While the ambassador is confident that the European Parliament may ratify the CAI under France’s EU Presidency in 2022, he recognizes that it recently voted down an FTA with Latin America, and took longer than anticipated to ratify another with Vietnam. He said the Commission is readying itself for a similar contest over the CAI.
“There will be what I call a lively discussion … and the Commission will do everything it can to explain to Parliament why this agreement is worth ratifying,” he said.
Chapuis believes there is one step China could take that would both help the CAI process and improve its international reputation – ratifying the ILO conventions on forced labour and the UN Covenant on Civil and Political Rights.
“You cannot claim on one hand that there is no forced labour in China, and then on the other not ratify the ILO conventions on forced labour,” he said. Noting that the US has also not ratified the ILO conventions, Chapuis said that China should “stop looking at the world through the US prism, look at the world as one community, and please ratify [the conventions].”
Stop looking at the world through the US prism, look at the world as one community, and please ratify the conventions.

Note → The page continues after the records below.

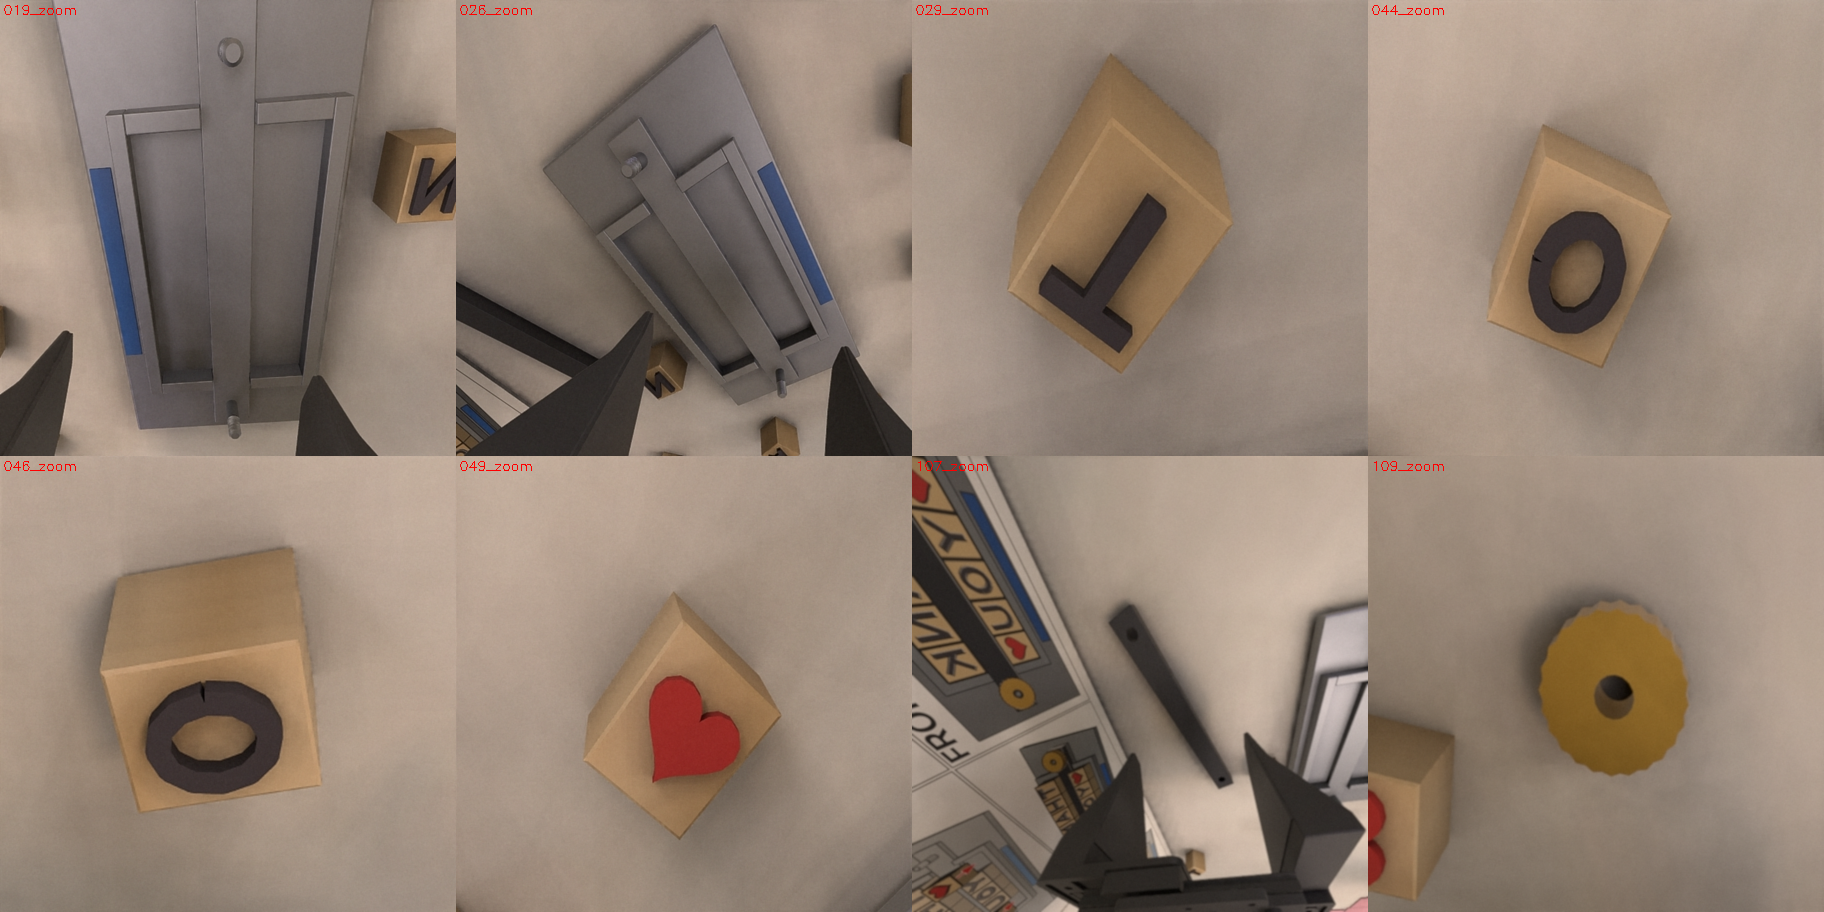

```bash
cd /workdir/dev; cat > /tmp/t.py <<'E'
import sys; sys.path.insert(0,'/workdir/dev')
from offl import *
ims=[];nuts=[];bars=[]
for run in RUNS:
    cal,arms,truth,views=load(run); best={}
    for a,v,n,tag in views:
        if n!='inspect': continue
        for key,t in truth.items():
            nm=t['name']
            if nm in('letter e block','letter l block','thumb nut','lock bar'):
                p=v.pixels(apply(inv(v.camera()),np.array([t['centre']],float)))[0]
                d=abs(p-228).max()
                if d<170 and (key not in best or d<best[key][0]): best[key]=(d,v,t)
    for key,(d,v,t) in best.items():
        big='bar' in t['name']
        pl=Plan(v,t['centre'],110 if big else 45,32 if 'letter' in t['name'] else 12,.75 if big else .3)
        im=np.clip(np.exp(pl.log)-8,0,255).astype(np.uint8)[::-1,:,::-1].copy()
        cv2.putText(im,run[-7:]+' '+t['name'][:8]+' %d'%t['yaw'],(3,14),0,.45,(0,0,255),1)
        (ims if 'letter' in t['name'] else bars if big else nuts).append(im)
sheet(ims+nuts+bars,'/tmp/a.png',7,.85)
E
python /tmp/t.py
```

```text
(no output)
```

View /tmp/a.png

This notion of the world as one community is central to the Ambassador’s worldview and how he advocates as a diplomat. It is the reason he considers China’s decision to close its borders to foreign students wanting to study Chinese as “the most unwise move it could have taken.” It is the reason, too, he found it absurd that there was no Asian element to the philosophy degree he studied first at university, leading him to drop out and take Chinese instead.
And it is why he feels it is essential that the new Biden Administration seeks to engage with China rather than to confront it.
“Containment, decoupling, things like that, this is not the EU’s language, we are not going to do that […] there is no alternative to engagement when it comes to China,” he said. Ambassador Chapuis continued by mentioning that he welcomed the new US administration’s aspiration to consult with Europe on shared interests in China policy, and noted that the US was finding merit in the EU’s description of its relationship with China: Simultaneously a partner on global issues, an economic and technological competitor, and a systemic rival on governance. As for the post-Brexit UK, the Ambassador hoped that there would be a similar alignment with the EU’s position.
Chapuis believes the UK-China relationship is in “great hands,” with Caroline Wilson as ambassador in Beijing and Zheng Zeguang – whom he describes as a “fine diplomat” – on his way to London as Chinese ambassador.
Looking forward, Chapuis is confident that he can move the dial in EU-China relations by persuading the Chinese leadership that “no one is going to eat you, [that] the three little pigs are ok.” If he’s right, the EU-China relationship might look very different come 2022.
This interview took place before the Chinese authorities sanctioned the EU in response to Human Rights sanctions over Xinjiang on 22 March 2021. As Executive Vice President and Trade Commissioner Valdis Dombrovskis said on 24 March, “the prospects for the CAI’s ratification will depend on how the situation evolves, the ratification process cannot be separated from the evolving dynamics of the wider EU-China relationship. (…) pursuing our economic interest goes hand in hand with standing up for our values, including where necessary through sanctions.”